The DOJ and the magistrate know what the affidavit says. The likelihood of the magistrate releasing the affidavit publicly, given assertions of the DOJ, seems low. The media can wait. We can wait. We know the man stole and held stuff he should never have taken, and he stalled over returning the stolen goods. He might have been on the verge of moving them from where, it appears, the government was told they were presently kept.
Finally, release publicly of the entire affidavit now, before the DOJ and investigators review the scope of the theft - and stalling refusal to return the goods - would arguably be premature. As in do the damage assessment first.
Congressional people might be effective in seeking a closed door review on a limited basis, people with suitable clearances be it staff or office holders, in a limited number, under penalty if revealing things, etc. But with leaks as prevalent as they are in DC, could such a process be trusted to assure continued confidentiality until a later, more appropriate time? People talk, even when swearing they would not.

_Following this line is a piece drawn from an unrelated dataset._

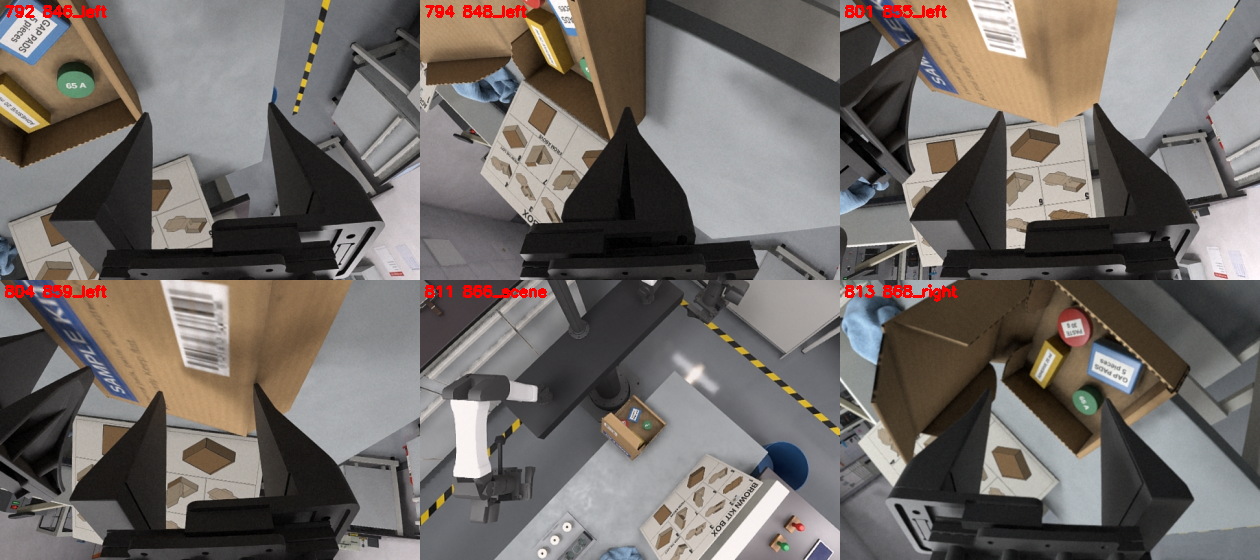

The bottom line seems that the motion will be heard and denied. For multiple reasons denying release now makes sense. One can wonder why the DOJ did not move earlier, since it was apparent after Trump was subpoenaed that he was stalling and not complying. They waited months. Something exigent must have been perceived causing them to decide to move now as they did. Informant information may have been deemed subject to going stale, e.g., document movement if immediate action was not taken upon the information the DOJ held. It is speculative since only the DOJ and the magistrate know facts we do not know.
The law trusts them that way. Who is Trump to think he deserves a different set of laws? A man being investigated for multiple alleged misdeeds, including ginning up the Capitol occupation. A man yearning to keep a position from which voters removed him. A boundless ego with bounded talent and questionable judgment.